• Stirner73
    3
    2


    I'm sorry if this question has been asked before.

    My question regards the apparent double nature of the term 'a priori' in Kant's Critique of pure reason. Namely, as a presupposition for experience and also as independent of experience.

    On one hand, in the Transcendental aesthetics, Kant consideres space and time as pure - a priori - intuitions, i.e. they're presupposed for the possibility of experience in general. In other words, experience as a whole would not be possible without them (space and time).

    On the other hand, Kant uses the expression to describe a certain type of judgments, particularly, Synthetic a priori judgments. These judgments are characterised as independent of experience. The best examples of this kind of judgments are the ones we found in Euclidean geometry, which are not modifiable by experience, and hence not up to empirical verification, but they're not derivative of concepts either.

    Is the difference between this two considerations of the same term a legitimate interpretation? I ask because with the advent of non Euclidean geometries and the Theory of relativity, we know that the Synthetic a priori judgments present in classical (Newtonian) mechanics and Euclidean geometries work only in those frames of references. The status of space and time as a priori intuitions however would still remain valid in any geometry or physical model. Would that be a correct assessment in your view? I can't seem to find any contradiction between those two statements. What do you think?

    Many thanks!
  • Wayfarer
    22.5k
    Welcome to the forum. I think that's a very perceptive question.

    However, I'm not sure that the two uses of the term 'a priori' conflict. In the case of the intuitions, they're 'prior' in the sense that they underlie and inform any and all judgements about phenomena.

    Synthetic a priori judgements are those which, unlike analytic a priori judgements, the conclusion is not already stated in the premises. It was the fact that such judgements can be made at all, which is one of the motivations for the Critique of Pure Reason. Geometry was said by Kant to be one discipline in which such judgements are particularly important.

    But the reason geometric axioms generally are independent of experience is because they are grounded in pure thought or logic.

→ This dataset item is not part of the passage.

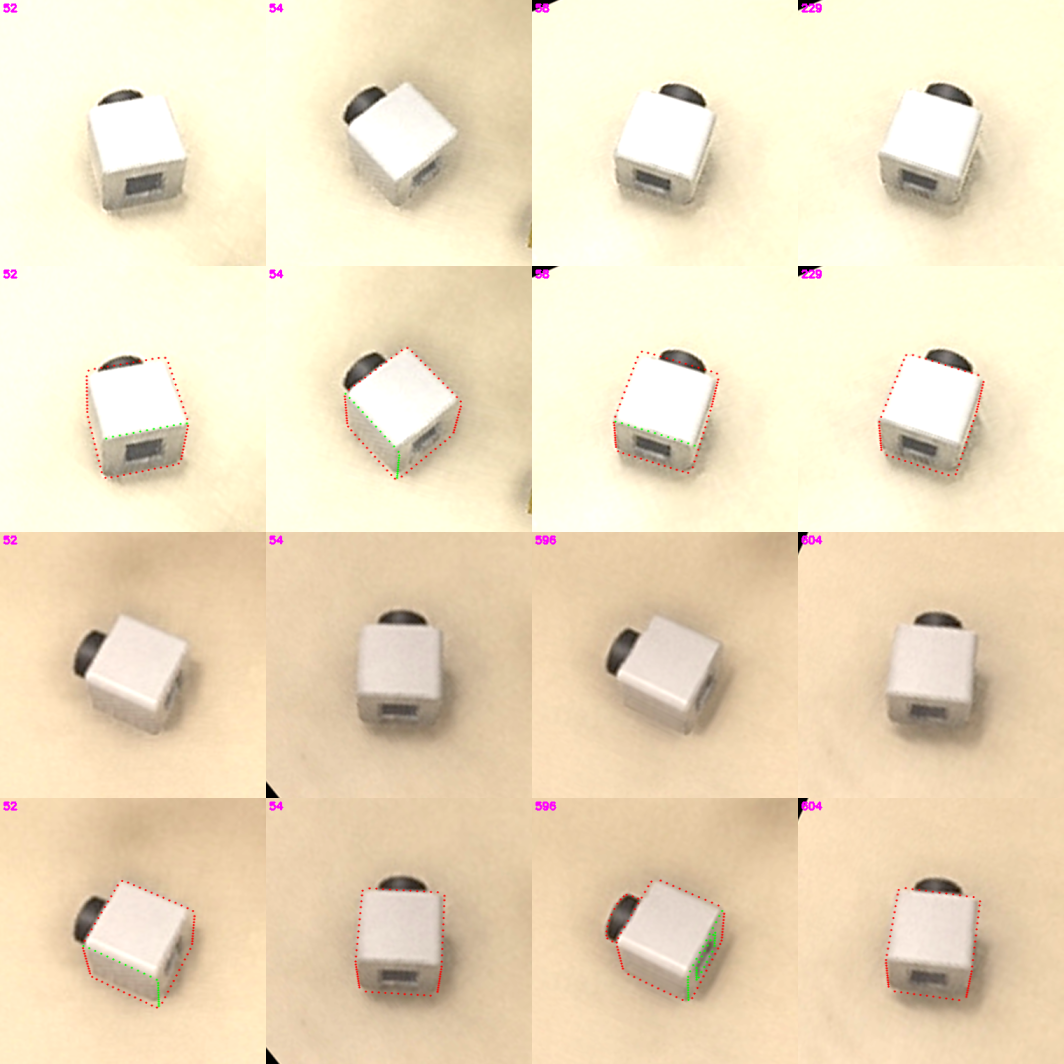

That insight, in turn, is descended from the broadly Platonist notion that mathematical truths and the truths of reason are of a higher order than the empirical because they are known directly through reason, rather than being mediated by sense experience. They are truths, in other words, which are thought to hold in all possible worlds (although, as you indicate, since Kant's time the idea of a reference frame has been discovered, which is seen to cast doubt on such ideas.)

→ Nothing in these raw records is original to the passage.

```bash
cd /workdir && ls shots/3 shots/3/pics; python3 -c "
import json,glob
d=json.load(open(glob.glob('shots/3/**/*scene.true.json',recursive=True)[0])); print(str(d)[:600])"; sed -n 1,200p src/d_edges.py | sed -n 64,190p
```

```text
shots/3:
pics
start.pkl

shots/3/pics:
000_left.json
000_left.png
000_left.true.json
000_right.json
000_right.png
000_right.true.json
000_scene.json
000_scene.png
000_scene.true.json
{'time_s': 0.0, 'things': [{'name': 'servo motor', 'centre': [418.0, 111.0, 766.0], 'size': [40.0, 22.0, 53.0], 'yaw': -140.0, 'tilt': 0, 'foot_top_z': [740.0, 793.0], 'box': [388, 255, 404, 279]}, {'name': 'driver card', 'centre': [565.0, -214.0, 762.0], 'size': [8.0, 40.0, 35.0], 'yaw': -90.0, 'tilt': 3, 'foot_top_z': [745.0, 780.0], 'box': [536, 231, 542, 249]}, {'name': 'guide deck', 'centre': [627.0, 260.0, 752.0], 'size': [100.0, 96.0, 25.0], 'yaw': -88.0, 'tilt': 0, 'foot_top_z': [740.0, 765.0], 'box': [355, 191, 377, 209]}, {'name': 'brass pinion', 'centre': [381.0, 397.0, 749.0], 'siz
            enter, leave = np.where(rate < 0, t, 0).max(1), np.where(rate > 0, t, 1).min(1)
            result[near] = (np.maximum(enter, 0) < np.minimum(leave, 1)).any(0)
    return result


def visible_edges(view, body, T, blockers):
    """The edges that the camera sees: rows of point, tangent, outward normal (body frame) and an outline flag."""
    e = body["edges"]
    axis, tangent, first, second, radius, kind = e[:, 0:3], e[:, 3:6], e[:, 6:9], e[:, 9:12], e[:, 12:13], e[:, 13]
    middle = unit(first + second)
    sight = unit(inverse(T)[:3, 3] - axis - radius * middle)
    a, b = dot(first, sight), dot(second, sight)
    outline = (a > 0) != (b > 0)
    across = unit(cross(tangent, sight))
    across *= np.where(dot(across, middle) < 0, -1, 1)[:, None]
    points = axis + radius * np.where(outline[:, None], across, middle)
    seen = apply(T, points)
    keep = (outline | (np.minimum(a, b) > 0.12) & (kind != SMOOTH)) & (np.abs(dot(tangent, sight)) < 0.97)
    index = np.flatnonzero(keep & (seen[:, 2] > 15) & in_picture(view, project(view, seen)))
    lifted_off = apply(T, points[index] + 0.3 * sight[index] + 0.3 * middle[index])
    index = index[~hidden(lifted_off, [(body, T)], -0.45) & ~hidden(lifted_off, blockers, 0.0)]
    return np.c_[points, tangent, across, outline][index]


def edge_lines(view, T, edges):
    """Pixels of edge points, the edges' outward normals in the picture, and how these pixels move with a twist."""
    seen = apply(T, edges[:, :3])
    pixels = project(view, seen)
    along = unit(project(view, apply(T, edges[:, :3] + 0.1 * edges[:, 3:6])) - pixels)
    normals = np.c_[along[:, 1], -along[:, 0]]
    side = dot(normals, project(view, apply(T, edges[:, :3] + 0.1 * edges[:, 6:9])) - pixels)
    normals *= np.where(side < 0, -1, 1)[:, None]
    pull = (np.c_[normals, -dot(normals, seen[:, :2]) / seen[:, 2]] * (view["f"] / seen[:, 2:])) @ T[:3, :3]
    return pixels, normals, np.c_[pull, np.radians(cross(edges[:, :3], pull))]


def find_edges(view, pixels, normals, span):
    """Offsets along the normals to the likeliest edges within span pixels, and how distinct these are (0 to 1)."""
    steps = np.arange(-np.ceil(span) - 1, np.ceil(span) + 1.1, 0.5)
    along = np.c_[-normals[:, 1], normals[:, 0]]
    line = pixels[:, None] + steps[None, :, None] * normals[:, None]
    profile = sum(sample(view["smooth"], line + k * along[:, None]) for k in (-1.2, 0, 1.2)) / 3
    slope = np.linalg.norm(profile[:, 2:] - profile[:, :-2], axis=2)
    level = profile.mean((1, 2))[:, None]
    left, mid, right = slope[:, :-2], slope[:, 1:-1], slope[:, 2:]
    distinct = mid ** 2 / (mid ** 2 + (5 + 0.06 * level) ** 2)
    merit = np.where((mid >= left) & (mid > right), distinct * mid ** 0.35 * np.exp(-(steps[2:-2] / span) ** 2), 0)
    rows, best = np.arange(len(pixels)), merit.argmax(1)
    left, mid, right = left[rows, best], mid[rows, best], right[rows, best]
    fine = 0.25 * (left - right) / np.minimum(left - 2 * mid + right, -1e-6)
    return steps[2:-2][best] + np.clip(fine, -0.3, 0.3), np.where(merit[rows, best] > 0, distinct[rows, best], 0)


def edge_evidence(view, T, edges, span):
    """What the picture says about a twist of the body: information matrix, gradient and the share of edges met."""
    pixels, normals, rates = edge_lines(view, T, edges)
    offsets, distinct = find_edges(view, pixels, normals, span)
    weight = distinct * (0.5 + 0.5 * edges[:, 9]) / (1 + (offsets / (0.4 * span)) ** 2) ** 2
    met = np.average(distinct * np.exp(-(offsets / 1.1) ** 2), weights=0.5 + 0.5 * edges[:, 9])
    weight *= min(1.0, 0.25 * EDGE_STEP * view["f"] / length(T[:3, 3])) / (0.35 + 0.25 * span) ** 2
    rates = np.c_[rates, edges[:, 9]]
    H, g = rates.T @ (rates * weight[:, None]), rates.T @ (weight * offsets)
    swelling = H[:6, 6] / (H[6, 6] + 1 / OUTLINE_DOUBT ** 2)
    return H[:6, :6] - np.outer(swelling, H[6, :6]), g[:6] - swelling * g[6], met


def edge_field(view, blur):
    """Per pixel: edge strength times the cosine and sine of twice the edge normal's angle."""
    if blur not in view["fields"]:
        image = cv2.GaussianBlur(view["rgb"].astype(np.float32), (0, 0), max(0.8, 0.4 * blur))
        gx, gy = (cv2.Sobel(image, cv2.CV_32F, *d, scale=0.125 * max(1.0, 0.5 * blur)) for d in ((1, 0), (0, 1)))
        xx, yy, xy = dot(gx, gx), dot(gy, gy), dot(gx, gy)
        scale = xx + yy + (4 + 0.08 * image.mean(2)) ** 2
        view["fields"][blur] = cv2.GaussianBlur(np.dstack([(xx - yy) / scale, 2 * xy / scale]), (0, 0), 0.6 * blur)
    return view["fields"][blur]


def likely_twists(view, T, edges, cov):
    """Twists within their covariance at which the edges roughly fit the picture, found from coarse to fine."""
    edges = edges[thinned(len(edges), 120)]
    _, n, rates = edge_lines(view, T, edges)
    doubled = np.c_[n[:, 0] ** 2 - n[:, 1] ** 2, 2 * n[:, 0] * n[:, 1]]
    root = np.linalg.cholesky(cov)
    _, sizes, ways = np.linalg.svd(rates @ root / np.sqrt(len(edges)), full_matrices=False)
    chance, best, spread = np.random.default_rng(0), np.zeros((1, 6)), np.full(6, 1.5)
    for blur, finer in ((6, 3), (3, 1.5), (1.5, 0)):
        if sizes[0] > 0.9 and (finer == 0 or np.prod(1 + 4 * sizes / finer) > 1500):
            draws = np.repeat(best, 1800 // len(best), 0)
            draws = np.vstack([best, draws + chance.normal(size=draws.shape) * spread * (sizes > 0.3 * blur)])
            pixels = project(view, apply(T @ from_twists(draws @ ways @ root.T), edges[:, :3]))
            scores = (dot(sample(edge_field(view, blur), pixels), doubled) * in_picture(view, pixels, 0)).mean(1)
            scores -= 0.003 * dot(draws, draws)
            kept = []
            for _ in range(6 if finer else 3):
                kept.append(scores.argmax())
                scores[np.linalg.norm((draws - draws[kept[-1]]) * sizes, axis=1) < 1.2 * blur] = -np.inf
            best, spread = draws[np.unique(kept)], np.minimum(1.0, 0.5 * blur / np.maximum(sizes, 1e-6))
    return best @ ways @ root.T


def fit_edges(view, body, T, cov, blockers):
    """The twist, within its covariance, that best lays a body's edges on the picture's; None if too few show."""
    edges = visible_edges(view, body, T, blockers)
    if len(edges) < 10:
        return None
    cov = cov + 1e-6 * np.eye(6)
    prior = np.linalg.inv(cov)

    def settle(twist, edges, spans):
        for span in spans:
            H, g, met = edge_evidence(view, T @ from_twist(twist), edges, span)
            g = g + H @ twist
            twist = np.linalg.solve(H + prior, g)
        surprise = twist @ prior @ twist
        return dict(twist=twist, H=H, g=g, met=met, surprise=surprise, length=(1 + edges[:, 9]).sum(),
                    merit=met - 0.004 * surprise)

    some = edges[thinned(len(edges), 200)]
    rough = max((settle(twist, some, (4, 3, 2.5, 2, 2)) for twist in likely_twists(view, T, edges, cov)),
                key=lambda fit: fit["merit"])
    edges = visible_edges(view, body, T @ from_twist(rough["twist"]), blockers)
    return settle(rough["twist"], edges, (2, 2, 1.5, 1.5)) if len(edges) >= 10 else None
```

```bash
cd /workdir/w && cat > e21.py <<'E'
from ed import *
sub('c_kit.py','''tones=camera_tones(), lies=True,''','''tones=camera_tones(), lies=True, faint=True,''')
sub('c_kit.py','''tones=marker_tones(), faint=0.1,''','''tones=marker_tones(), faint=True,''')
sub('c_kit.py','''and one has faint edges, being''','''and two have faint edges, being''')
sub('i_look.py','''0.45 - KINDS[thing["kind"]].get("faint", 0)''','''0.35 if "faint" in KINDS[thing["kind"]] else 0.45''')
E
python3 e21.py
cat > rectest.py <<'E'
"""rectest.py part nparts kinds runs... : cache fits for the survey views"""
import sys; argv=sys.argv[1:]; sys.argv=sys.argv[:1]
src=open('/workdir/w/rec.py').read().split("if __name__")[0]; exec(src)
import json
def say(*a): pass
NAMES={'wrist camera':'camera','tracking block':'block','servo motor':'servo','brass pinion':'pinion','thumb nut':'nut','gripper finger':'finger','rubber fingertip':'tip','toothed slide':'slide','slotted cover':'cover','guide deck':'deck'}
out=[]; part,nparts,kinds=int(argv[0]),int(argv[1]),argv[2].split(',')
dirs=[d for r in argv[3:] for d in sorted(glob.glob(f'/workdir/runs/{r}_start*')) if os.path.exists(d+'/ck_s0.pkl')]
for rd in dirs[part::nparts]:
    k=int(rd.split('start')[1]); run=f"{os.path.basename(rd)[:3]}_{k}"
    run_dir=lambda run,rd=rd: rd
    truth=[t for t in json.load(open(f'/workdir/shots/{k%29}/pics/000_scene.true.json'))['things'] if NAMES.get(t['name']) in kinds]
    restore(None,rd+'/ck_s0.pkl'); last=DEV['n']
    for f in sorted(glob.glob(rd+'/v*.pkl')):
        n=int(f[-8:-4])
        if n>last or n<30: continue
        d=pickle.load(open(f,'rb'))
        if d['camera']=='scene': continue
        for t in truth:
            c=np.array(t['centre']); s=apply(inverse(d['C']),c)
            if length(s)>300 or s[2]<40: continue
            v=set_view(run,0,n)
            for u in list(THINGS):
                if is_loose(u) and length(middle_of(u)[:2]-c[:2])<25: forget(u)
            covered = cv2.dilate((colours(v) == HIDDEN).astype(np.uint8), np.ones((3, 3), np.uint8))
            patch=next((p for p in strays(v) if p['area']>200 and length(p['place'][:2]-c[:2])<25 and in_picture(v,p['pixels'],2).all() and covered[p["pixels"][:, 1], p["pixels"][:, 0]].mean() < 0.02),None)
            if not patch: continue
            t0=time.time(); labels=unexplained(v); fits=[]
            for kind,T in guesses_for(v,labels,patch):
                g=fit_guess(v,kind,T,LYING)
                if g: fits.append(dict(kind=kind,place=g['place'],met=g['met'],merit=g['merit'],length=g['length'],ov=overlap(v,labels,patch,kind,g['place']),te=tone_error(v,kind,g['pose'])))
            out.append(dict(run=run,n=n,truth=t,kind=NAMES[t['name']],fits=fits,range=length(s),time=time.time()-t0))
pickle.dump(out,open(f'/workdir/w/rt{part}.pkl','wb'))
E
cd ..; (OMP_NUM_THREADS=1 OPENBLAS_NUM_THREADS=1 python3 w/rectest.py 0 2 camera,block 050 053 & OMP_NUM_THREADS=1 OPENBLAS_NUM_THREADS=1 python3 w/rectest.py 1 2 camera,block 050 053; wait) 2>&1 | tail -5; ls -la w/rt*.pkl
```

    Anyway, as I said, very perceptive question, and I will be interested to see what others have to say in response.
  • Stirner73
    3
    Thank you very much, Wayfarer, for your answer and your welcome!

    You say "since Kant's time the idea of a reference frame has been discovered, which is seen to cast doubt on such ideas." I think this is the crux of my question, which could be reformulated as: can we satisfactorily maintain the status of space and time as pure intuitions, even for non Euclidean geometries or for nonclassical physics?
    Does, for instance, the 'reference frame' of non Euclidean geometry have an a priori content?
  • Wayfarer
    22.5k
    You’ve got an excellent term paper idea there. My guess is that you won’t find a lot of consensus about the answer - that some say that the discovery of non-Euclidean geometries undermines Kant’s philosophy, while others disagree. One online reference I’m aware of is Kelly Ross The Ontology and Cosmology of Non-Euclidean Geometty. But I think it’s a fertile topic for investigation.
  • Mww
    4.9k
    as a presupposition for experience and also as independent of experience.Stirner73

    “....Knowledge a priori is either pure or impure. Pure knowledge a priori is that with which no empirical element is mixed up. For example, the proposition, "Every change has a cause," is a proposition a priori, but impure, because change is a conception which can only be derived from experience....”

    Whether a priori considerations are pure or impure will depend on the context within which it is found.
  • Stirner73
    3
    Yes, that is a very good distinction. But i think that a priori applied to space as a pure intuition has a different nuance that when applied to judgements.
  • Mww
    4.9k


    Yes, of course. Space as the condition for the experience of external objects, is a representation of an intuition a priori. But in the manner of determining a concept of space, the representation takes on the aspect of a principle a priori, from which geometry in particular is possible.

    Judgements involving strict universality and necessity can be considered a priori, as in all synthetic propositions of logic. Judgements involving inductive criteria can never be universal, hence are not strictly a priori, as in judgements having to do with empirical propositions.